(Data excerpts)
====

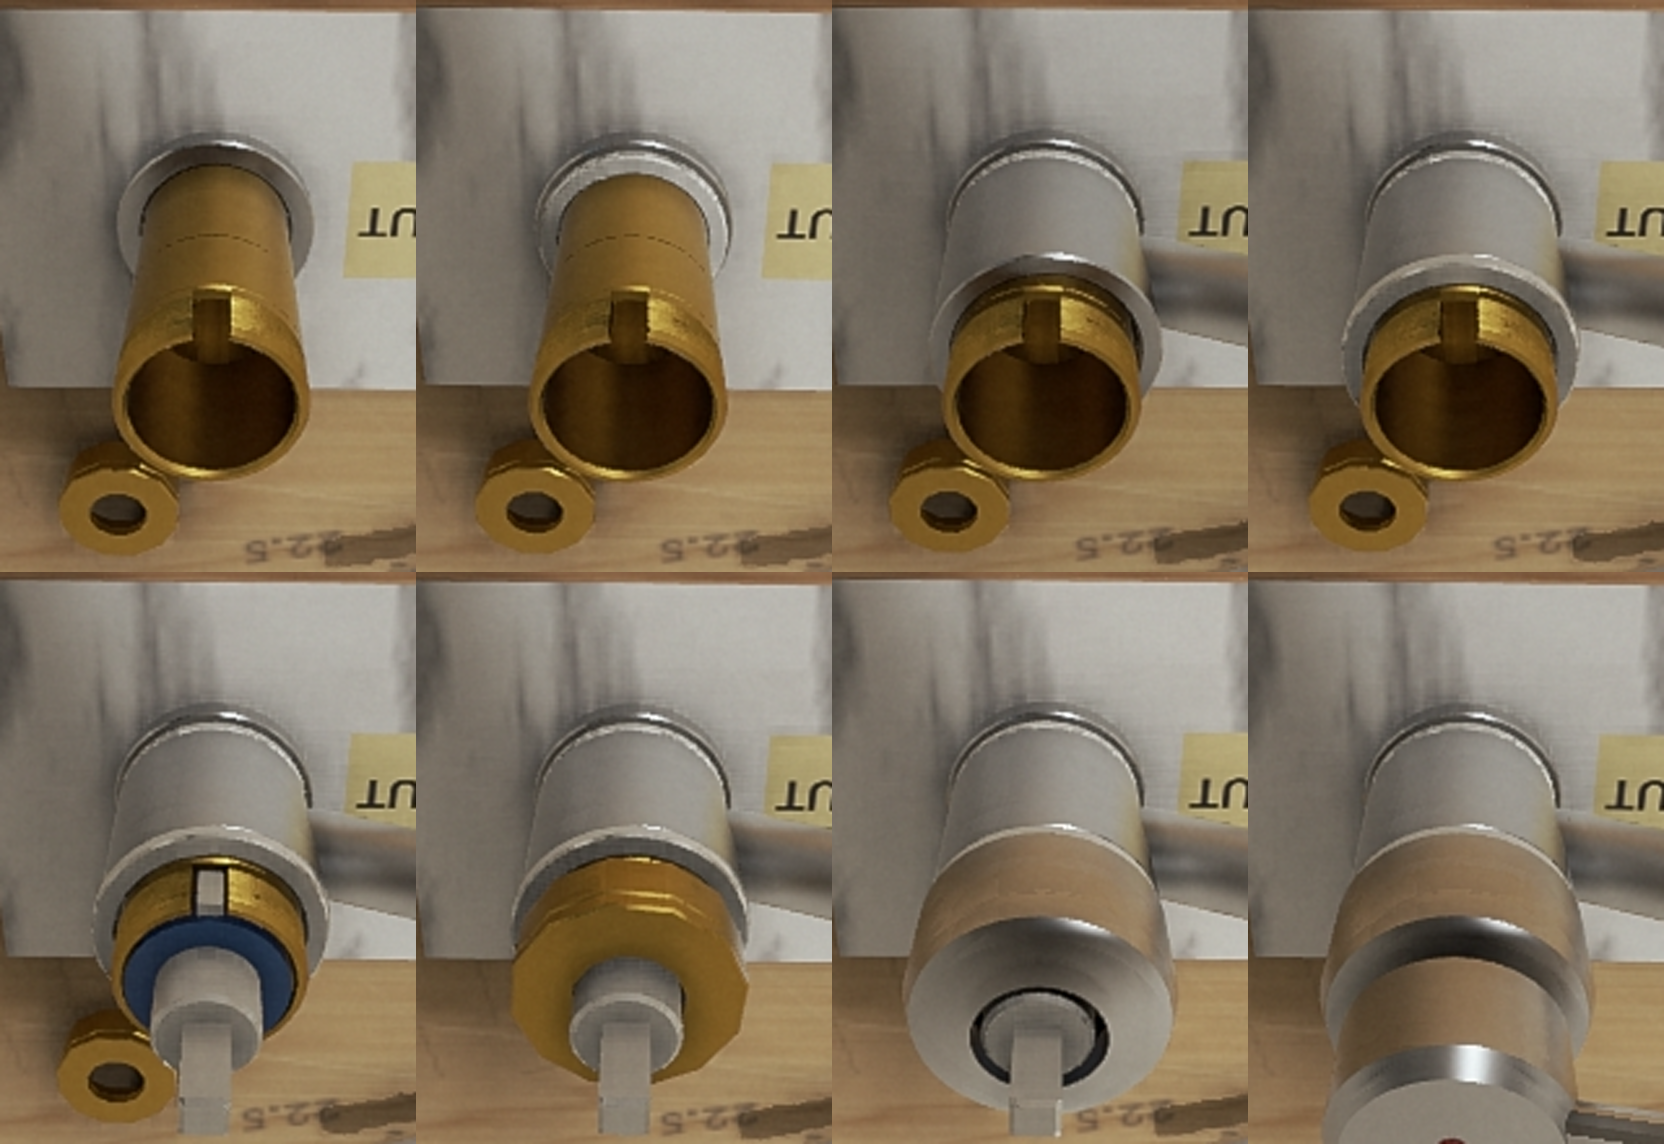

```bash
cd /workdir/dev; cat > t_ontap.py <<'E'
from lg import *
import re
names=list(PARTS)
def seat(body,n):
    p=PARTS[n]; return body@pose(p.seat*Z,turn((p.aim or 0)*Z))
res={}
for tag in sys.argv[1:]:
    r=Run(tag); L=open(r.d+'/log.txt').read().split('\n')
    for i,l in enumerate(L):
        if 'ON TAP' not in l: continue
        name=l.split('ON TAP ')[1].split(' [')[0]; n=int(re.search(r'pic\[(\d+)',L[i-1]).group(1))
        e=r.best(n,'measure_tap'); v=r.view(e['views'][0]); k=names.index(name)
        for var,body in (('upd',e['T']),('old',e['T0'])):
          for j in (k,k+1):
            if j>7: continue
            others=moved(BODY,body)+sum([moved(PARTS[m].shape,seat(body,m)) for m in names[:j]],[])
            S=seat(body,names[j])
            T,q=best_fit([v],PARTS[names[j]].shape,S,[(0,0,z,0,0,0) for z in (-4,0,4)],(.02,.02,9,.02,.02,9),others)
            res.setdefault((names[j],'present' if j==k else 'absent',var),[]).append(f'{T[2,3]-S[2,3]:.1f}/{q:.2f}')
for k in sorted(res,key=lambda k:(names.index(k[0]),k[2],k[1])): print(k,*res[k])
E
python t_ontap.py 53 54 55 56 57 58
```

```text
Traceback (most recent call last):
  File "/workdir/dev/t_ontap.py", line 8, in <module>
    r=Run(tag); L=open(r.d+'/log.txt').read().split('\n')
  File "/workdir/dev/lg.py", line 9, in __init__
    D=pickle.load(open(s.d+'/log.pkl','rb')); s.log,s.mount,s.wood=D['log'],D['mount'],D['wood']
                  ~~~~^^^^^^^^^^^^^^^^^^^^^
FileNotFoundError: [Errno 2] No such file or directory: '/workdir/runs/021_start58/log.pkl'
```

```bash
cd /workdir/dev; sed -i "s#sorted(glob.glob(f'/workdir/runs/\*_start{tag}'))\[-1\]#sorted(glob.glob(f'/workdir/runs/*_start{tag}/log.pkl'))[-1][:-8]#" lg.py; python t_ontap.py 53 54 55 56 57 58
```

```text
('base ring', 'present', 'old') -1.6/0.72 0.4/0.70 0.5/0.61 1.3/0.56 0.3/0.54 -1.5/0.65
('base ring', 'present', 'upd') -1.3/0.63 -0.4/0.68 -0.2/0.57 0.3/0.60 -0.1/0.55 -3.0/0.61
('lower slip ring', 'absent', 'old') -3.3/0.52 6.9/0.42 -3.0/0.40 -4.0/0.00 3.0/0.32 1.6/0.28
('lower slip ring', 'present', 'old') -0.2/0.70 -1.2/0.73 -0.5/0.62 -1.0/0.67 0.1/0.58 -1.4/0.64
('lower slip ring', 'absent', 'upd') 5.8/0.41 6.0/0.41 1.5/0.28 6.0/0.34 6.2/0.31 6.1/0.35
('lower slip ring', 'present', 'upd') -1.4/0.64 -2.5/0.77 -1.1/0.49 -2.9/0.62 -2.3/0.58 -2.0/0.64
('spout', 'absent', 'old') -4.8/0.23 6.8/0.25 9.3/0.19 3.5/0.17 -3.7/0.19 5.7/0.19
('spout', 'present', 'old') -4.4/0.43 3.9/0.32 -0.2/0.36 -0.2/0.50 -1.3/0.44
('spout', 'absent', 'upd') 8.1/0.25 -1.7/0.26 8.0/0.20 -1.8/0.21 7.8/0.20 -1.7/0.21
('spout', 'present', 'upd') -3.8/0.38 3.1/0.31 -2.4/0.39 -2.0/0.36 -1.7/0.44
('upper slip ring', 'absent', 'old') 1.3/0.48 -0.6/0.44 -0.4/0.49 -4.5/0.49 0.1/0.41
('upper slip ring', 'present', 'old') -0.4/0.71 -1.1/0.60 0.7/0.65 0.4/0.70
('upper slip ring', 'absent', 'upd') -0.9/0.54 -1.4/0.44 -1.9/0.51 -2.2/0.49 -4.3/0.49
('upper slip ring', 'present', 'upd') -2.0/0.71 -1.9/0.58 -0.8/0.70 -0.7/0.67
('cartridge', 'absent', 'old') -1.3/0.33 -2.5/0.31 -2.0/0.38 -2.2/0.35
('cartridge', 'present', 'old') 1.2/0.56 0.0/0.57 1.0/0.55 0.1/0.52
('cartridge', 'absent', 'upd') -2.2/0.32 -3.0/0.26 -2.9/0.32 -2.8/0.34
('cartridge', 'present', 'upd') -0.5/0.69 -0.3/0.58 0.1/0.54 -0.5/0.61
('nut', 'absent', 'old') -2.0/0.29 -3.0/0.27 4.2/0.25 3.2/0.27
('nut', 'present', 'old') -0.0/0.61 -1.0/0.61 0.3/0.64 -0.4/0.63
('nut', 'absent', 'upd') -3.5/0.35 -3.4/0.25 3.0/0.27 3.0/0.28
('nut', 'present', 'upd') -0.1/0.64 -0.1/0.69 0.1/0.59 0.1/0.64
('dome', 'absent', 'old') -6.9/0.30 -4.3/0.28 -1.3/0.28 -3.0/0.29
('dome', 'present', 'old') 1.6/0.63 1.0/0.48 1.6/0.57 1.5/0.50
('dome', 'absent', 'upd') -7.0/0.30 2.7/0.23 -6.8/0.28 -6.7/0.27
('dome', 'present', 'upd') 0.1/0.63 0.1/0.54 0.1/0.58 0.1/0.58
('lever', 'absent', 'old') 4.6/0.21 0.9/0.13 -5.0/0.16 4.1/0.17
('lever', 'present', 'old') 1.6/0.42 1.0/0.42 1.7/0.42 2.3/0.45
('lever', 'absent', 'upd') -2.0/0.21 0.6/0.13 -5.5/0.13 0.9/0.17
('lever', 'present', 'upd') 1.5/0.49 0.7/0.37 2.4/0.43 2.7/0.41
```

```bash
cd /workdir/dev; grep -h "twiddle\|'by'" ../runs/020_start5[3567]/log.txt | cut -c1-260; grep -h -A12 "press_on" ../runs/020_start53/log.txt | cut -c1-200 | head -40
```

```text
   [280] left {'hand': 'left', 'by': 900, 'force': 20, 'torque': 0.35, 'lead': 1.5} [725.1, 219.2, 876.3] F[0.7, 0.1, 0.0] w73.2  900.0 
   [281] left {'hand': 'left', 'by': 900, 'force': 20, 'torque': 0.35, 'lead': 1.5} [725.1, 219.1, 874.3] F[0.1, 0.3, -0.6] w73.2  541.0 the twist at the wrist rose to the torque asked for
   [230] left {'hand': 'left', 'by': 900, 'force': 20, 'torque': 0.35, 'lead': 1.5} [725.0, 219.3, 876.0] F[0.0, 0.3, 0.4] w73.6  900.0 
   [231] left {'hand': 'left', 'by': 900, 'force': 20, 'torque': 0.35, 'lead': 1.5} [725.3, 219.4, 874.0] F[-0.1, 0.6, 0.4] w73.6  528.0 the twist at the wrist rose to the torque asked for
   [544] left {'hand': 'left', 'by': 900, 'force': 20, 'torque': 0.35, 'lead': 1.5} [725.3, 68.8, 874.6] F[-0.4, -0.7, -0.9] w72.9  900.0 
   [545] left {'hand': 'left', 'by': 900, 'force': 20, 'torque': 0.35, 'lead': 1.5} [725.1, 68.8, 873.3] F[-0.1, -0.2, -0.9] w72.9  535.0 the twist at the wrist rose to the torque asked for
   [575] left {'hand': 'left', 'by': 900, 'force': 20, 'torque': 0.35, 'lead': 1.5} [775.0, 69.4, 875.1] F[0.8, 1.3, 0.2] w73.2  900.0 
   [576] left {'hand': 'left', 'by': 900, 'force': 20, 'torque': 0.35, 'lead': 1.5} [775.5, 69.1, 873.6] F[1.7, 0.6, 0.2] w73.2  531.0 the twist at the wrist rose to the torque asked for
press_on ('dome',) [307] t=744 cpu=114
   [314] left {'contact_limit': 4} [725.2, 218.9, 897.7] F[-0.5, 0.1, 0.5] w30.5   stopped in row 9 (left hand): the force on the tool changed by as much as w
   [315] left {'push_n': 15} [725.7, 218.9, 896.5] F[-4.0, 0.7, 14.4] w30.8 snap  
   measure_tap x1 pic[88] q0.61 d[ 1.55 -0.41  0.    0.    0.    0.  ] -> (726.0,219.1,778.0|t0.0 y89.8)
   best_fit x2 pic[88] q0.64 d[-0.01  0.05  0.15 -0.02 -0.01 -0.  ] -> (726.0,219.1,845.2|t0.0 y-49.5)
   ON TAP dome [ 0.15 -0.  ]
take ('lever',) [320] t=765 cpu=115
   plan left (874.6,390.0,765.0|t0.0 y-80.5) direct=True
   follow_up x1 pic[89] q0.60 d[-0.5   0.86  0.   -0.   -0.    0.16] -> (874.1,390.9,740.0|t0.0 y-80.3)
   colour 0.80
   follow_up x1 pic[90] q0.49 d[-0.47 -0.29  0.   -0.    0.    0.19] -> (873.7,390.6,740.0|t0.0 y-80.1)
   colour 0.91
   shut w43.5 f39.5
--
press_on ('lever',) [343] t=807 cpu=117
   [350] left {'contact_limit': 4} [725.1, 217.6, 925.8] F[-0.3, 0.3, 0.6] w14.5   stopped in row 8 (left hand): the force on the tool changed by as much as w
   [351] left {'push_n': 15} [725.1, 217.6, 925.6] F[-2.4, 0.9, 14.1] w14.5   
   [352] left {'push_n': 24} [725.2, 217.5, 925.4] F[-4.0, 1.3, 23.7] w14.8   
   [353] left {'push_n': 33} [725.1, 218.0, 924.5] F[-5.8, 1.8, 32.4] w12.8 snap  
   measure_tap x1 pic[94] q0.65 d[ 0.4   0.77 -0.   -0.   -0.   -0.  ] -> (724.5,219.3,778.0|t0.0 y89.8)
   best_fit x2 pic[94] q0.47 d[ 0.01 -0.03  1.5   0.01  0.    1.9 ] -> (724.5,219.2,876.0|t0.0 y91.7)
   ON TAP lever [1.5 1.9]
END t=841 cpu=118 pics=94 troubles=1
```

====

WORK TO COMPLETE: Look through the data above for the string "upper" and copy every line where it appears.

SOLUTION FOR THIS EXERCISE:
('upper slip ring', 'absent', 'old') 1.3/0.48 -0.6/0.44 -0.4/0.49 -4.5/0.49 0.1/0.41
('upper slip ring', 'present', 'old') -0.4/0.71 -1.1/0.60 0.7/0.65 0.4/0.70
('upper slip ring', 'absent', 'upd') -0.9/0.54 -1.4/0.44 -1.9/0.51 -2.2/0.49 -4.3/0.49
('upper slip ring', 'present', 'upd') -2.0/0.71 -1.9/0.58 -0.8/0.70 -0.7/0.67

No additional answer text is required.